EMEA virtualization software revenue also increased for the first time in year, recording 3.9 percent growth year on year in 4Q09 to $158 million. Virtualization licenses distributed grew year on year by 8.54 percent to 158,000. The EMEA server virtualization market continues to shift towards the use of paid hypervisors, with paid virtualization software now running on 71.7 percent of all new server hardware shipments virtualized in 4Q09 compared to the 60.7 percent recorded in 4Q08.

For the full 2009, 355,000 virtualized servers and 485,000 virtualization software licenses were shipped, representing a decline of 14.4 percent and 8.2 percent, respectively, on the previous year.

“In the fourth quarter of 2009, IDC observed a number of signs of an upturn in the server virtualization marketplace,” said Nathaniel Martinez, program director, IDC EMEA Systems and Infrastructure Solutions. “The availability of CPU upgrades and corporate mandates for their IT infrastructure to go ‘virtual’ prompted many organizations to initiate long delayed technology refreshes.”

Western Europe continues to lead the way in terms of mainstream adoption of server virtualization technology, with 20.2 percent of new servers shipped in 4Q09 virtualized compared to 19.3 percent a year ago. However, the CEMA region is rapidly bucking that trend with 11.02 percent of new servers shipped in the region virtualized compared to 8.3 percent to the same quarter a year ago.

“Virtualization adoption is accelerating in CEMA. Organizations in the region have had difficulties raising capital following the economic downturn, and so turn to virtualization to continue expanding their server infrastructure,” said Mohamed Hefny, research analyst, Systems and Infrastructure Solutions, IDC CEMA.

“Server virtualization has become the default build for new application deployments, and server refreshes among many European organizations, and this is having a profound impact on IT infrastructure directions,” said Martinez.

Hewlett-Packard held on to the number 1 spot for EMEA new server shipments virtualized, with 50 percent market share. HP’s shipments increased 12 percent year over year in 4Q09 and 23 percent sequentially. Dell remains firmly as the number 2 vendor in EMEA, with virtualized server shipments growing 33.3 percent over 3Q09. IBM remained in third position, with 15 percent market share.
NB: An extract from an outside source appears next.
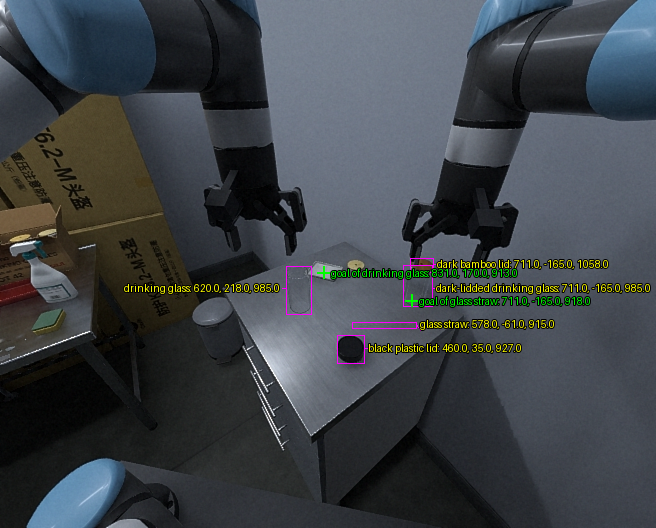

IBM achieved 51 percent sequential growth, driven by a solid performance from its converged System p and x86-based servers.

VMware continues to hold the number 1 spot (VMware ESX) for virtualization platforms despite revenues decreasing 1.8 percent year over year. It also saw overall virtualization license shipments decline 3 percent over the same period. Microsoft saw its virtualization license shipments increase 37.7 percent year over year overall, with Hyper-V showing strong momentum at 254 percent annual growth,18 months year after its official launch and entrenching it into fourth place. Citrix XenServer showed the largest increase, growing 355 percent year over year due to the company changing its business model and offering the product free with certain management functionalities. According to IDC it is a bold seeding strategy that will see market share gains, but will take some time to monetize if it ever does. Parallels Virtuozzo rounds out the top 5 with license shipments declining by 0.4 percent year over year. (Source: IDC/GST)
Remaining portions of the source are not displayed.